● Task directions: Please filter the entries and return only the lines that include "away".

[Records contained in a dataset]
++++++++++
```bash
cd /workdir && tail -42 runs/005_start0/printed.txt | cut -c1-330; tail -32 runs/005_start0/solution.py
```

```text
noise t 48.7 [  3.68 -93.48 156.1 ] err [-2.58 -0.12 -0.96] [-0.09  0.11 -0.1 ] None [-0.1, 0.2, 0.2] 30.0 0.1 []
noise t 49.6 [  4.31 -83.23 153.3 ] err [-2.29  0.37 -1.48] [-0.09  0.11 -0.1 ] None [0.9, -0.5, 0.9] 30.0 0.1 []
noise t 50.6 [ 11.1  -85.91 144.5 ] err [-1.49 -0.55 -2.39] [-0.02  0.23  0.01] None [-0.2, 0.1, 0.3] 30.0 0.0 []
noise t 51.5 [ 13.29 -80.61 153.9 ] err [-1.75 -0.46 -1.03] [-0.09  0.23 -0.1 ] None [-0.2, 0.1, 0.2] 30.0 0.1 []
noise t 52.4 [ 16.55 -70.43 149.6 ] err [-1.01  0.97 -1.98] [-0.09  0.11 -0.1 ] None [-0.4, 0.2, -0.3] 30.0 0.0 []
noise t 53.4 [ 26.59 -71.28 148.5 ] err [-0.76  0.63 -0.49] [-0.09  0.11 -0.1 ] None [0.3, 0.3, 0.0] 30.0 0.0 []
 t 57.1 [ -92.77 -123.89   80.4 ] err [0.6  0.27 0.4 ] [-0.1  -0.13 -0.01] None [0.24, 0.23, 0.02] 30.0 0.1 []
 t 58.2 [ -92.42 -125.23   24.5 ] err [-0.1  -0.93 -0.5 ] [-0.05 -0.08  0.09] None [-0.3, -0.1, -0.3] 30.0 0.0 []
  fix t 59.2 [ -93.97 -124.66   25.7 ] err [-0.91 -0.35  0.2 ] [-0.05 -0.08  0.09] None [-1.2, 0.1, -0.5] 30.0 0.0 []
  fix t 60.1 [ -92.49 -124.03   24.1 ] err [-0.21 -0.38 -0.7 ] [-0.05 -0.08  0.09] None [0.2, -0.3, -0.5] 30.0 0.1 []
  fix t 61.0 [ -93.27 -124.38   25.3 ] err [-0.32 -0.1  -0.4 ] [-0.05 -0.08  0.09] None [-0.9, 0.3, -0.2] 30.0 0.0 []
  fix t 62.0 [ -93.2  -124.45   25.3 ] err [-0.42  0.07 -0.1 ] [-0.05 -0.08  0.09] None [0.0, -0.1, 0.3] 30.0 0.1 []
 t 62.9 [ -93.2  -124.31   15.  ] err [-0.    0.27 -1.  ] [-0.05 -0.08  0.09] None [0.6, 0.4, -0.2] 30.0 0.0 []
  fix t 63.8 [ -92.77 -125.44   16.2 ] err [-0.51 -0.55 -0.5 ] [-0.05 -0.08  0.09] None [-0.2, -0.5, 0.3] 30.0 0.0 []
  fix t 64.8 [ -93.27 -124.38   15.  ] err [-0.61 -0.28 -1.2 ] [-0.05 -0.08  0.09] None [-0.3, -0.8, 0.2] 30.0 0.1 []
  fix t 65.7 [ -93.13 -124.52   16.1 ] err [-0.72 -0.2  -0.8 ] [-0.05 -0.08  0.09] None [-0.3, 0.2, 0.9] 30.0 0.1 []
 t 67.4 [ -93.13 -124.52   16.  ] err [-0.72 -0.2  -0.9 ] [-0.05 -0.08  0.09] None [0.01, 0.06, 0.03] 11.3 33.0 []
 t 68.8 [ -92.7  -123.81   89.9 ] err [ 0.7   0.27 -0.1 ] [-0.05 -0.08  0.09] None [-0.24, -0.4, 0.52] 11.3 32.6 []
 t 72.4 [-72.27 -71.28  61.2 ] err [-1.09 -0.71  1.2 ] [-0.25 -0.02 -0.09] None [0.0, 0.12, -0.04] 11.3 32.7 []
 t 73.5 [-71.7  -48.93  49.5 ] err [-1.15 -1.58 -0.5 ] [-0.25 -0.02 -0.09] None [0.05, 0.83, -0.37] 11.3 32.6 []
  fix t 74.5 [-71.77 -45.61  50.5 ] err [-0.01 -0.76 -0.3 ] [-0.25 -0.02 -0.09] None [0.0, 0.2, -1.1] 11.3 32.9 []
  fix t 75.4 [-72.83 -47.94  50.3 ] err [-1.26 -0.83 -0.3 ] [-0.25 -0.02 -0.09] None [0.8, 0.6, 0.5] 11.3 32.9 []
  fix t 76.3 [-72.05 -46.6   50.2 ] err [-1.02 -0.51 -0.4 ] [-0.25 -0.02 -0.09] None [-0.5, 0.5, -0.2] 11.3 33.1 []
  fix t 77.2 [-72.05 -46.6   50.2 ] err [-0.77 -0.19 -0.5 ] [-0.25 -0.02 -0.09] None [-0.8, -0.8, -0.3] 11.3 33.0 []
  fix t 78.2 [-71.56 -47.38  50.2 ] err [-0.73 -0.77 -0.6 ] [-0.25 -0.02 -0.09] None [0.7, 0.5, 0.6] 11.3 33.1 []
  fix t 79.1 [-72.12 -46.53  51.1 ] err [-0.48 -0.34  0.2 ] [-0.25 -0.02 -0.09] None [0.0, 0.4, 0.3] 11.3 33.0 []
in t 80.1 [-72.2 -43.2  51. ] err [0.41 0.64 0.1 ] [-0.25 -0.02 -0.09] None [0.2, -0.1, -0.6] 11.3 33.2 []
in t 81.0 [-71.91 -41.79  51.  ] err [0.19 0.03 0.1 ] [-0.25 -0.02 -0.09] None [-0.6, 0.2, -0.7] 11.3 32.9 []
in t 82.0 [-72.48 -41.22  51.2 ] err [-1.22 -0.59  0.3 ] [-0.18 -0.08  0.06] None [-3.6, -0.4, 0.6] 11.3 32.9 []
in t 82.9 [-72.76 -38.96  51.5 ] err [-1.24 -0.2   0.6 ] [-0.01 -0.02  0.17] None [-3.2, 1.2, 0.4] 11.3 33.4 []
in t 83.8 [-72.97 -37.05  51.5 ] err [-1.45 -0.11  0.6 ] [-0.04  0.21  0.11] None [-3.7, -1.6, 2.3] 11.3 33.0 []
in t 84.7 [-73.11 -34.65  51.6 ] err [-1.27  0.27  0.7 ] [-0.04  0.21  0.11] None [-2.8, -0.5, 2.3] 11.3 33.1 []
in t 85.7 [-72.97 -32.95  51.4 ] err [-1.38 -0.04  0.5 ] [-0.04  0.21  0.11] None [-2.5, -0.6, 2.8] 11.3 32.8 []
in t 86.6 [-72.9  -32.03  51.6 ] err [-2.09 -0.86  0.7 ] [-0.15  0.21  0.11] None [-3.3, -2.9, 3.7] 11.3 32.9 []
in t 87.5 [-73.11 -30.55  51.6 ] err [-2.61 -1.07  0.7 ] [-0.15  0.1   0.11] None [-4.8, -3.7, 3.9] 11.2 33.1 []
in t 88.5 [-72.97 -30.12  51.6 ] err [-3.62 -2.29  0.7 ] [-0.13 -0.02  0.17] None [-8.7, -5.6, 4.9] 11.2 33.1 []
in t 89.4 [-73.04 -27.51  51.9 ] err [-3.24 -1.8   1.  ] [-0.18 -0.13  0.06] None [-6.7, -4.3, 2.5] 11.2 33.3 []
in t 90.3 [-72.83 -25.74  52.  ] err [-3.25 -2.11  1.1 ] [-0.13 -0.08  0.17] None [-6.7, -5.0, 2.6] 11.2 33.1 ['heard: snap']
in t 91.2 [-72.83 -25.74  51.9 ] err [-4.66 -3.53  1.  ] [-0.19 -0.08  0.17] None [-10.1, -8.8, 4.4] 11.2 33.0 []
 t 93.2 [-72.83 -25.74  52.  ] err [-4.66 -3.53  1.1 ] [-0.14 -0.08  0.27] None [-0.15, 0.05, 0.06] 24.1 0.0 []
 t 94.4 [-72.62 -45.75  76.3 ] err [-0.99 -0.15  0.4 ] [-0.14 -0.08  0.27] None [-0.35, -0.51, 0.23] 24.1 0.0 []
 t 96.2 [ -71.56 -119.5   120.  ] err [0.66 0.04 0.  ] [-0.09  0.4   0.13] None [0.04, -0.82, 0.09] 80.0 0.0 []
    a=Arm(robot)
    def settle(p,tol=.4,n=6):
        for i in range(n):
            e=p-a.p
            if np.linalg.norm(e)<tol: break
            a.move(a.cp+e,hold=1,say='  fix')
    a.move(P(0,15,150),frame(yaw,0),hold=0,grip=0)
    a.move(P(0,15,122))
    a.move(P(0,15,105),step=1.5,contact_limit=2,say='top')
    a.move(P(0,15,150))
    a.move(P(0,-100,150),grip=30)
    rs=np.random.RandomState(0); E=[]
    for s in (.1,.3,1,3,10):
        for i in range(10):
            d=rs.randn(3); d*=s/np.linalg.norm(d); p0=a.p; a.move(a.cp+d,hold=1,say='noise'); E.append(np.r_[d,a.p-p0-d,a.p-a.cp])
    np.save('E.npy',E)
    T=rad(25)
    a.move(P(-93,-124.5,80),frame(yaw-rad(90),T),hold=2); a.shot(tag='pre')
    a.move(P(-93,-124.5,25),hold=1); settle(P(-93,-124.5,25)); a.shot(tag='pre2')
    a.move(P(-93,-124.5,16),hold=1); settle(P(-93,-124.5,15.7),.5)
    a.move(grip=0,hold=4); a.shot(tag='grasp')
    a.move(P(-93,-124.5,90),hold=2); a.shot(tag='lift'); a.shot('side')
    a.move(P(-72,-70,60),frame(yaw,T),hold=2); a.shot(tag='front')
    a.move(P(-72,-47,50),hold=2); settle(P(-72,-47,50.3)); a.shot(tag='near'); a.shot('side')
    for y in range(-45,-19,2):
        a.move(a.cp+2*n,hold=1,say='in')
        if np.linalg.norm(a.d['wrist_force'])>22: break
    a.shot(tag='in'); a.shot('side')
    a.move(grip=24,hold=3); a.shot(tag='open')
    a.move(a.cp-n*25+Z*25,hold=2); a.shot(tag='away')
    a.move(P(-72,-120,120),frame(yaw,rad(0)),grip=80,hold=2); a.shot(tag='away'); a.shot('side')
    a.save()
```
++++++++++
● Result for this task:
    a.move(a.cp-n*25+Z*25,hold=2); a.shot(tag='away')
    a.move(P(-72,-120,120),frame(yaw,rad(0)),grip=80,hold=2); a.shot(tag='away'); a.shot('side')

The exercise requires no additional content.